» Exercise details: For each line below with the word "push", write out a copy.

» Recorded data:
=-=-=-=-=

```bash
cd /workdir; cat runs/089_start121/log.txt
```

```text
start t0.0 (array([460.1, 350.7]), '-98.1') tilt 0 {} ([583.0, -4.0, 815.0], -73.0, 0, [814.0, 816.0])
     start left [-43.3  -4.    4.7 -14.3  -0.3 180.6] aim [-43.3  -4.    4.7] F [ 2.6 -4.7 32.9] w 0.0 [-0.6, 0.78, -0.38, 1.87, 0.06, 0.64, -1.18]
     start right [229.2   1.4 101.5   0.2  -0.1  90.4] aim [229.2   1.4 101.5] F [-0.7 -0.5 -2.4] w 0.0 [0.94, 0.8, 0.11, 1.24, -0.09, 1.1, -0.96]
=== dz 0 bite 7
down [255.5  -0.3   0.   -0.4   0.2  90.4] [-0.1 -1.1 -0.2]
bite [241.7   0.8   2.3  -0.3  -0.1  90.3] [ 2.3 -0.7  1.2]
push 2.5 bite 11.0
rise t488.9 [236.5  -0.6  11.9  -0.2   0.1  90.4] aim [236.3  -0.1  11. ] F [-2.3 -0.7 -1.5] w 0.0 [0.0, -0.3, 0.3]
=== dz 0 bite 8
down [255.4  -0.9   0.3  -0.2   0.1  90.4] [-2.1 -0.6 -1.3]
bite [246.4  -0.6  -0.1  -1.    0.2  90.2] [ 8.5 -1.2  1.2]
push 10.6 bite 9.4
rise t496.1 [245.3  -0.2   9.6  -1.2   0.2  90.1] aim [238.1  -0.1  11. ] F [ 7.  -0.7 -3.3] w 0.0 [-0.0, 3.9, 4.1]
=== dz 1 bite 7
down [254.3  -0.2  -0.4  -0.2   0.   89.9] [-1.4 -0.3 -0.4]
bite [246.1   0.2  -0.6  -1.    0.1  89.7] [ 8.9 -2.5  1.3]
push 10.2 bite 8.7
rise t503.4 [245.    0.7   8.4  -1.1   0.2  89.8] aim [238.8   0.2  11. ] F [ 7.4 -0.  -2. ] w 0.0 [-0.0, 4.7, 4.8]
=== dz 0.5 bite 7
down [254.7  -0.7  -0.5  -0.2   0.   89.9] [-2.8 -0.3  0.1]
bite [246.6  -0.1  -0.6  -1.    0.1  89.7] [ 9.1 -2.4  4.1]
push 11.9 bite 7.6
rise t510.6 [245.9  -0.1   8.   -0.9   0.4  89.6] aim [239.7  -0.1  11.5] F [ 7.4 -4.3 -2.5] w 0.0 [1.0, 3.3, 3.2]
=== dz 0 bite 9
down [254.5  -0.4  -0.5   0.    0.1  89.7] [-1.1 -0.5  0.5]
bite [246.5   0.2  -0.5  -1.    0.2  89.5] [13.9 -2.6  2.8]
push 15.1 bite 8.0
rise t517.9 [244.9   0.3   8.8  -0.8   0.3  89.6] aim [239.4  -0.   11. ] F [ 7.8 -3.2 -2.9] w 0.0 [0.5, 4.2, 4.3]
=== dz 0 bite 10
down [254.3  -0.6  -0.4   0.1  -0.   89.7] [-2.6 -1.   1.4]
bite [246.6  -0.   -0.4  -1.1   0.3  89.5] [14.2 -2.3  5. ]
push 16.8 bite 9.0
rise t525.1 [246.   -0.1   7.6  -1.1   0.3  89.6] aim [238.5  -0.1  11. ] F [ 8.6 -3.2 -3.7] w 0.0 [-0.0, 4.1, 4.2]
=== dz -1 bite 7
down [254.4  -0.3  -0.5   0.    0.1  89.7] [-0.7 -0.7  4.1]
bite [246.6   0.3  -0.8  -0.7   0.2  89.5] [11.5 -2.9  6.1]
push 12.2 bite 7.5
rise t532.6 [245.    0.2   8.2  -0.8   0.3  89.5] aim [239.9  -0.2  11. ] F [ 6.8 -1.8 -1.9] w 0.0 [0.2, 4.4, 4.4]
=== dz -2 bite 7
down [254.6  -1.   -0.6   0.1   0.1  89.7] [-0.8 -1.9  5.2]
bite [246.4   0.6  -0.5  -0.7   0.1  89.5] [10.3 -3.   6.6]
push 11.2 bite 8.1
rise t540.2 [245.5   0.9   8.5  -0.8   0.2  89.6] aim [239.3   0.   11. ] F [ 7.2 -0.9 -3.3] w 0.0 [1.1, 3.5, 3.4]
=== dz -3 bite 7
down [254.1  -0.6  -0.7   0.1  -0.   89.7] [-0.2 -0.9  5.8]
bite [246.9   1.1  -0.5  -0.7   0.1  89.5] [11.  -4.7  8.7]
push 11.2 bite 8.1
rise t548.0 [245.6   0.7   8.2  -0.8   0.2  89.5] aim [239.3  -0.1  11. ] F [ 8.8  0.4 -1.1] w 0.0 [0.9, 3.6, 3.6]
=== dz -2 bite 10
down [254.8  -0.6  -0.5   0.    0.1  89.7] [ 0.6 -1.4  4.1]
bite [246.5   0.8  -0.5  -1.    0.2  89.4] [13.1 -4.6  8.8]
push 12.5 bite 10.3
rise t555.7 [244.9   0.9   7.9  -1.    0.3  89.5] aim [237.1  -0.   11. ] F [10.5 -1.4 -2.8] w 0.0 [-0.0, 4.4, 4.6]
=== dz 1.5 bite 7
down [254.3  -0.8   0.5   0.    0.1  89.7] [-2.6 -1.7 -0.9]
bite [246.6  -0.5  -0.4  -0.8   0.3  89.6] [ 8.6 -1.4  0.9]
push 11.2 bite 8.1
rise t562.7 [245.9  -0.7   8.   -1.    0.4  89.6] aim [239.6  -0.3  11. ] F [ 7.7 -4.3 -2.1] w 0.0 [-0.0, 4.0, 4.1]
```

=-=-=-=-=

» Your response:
push 2.5 bite 11.0
push 10.6 bite 9.4
push 10.2 bite 8.7
push 11.9 bite 7.6
push 15.1 bite 8.0
push 16.8 bite 9.0
push 12.2 bite 7.5
push 11.2 bite 8.1
push 11.2 bite 8.1
push 12.5 bite 10.3
push 11.2 bite 8.1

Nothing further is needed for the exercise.